An alternate formula would be:

=IFERROR((LEFT(I2,2)="IN")*(SEARCH(RIGHT(I2,1)," 416b")>1),0)

That just gives you a couple of ideas about how to tell whether the target word fits the pattern. The second formula uses SEARCH (because it isn't case-sensitive), to see if the last character is in your list. Testing the first two characters for IN, and the last character, each result in True or False, which Excel treats as 1 and 0, respectively. So if both tests are true the result is 1, otherwise 0.

In the SEARCH expression, I started with a blank and test for a result >1. The reason I did this is because I used MS Office Online to test it, and it thinks the rightmost character of an empty cell is found in position 1 of the test string.

If SEARCH does not find a match, it returns an error, so wrapping the formula in IFERROR ensures that any word not matching results in 0.

So either formula returns 1 if the word fits your pattern, or 0 if it doesn't (or if its target cell is empty).

Enter either formula in D2, and drag or copy it across to H2, and down to the last row you need.

To fill the target cells, select all the data in column A, and copy and paste it into column I (Text to Columns overwrites the data and starts in the data column). Select the data in column I. On the Data tab, in the Data Tools group, click Text to Columns. You'll get a wizard that is self-explanatory.

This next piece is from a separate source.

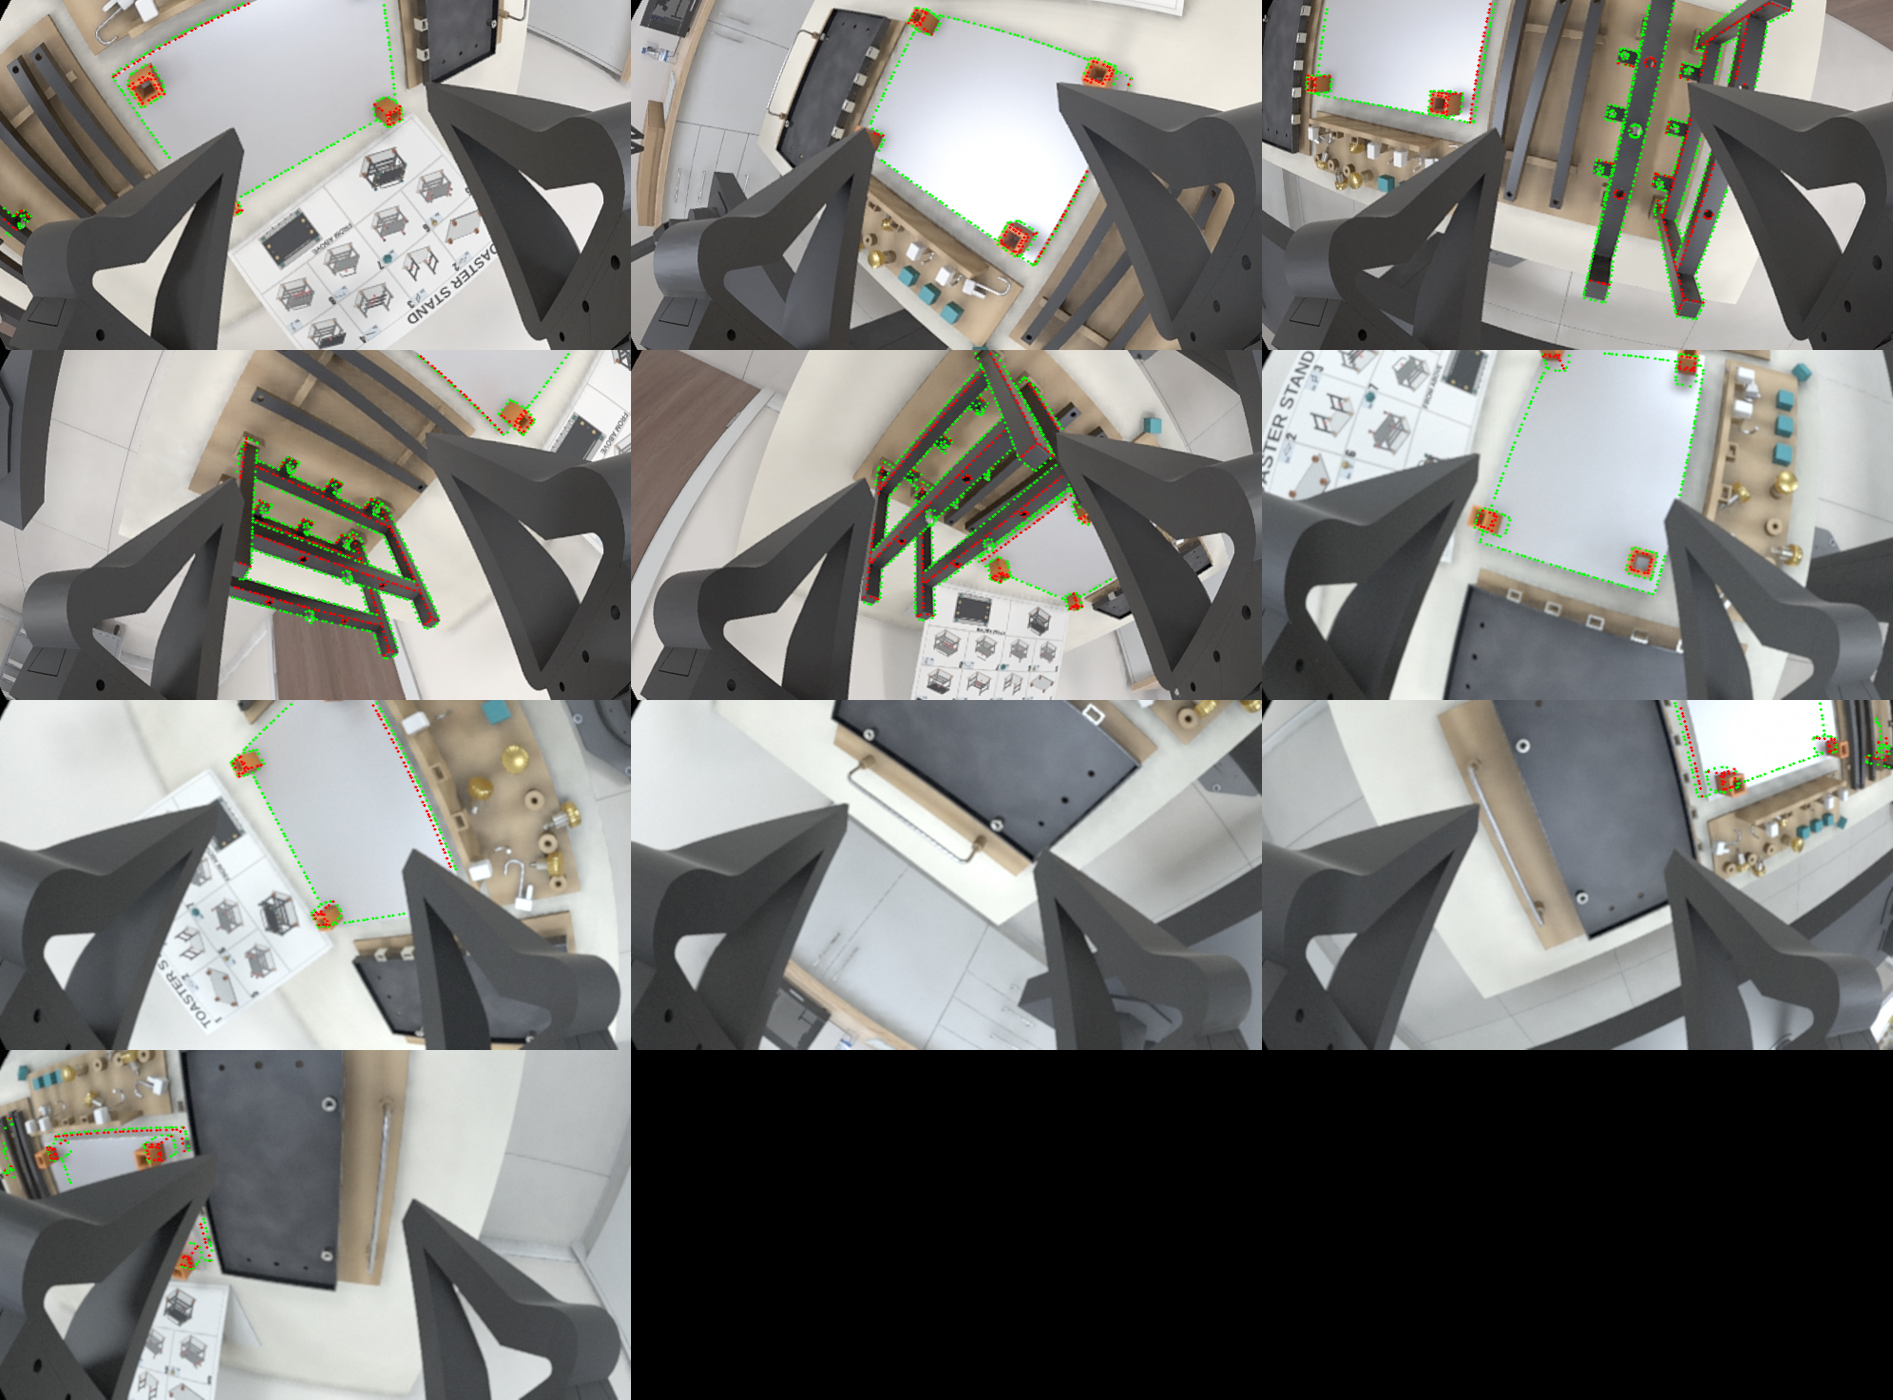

Tell it the data is delimited, and select space as the delimiter. It will give you a preview of how it thinks you want it to parse the words. When you finish the wizard it will put each word in a consecutive cell in the row.

Your formulas in D:H should show at least one 1 in each row. Those are your words, and their column is in the same relative position as the parsed word.

To get the first word's value in column B, use INDEX and MATCH to find the first 1 in the row in D:H and retrieve the corresponding value from the same row in I:M. For example, B2 would be:

=INDEX(I2:M2,MATCH(1,D2:H2,0))

This retrieves the value from the cell in I2:M2 corresponding to where an exact match to 1 was found in D2:H2.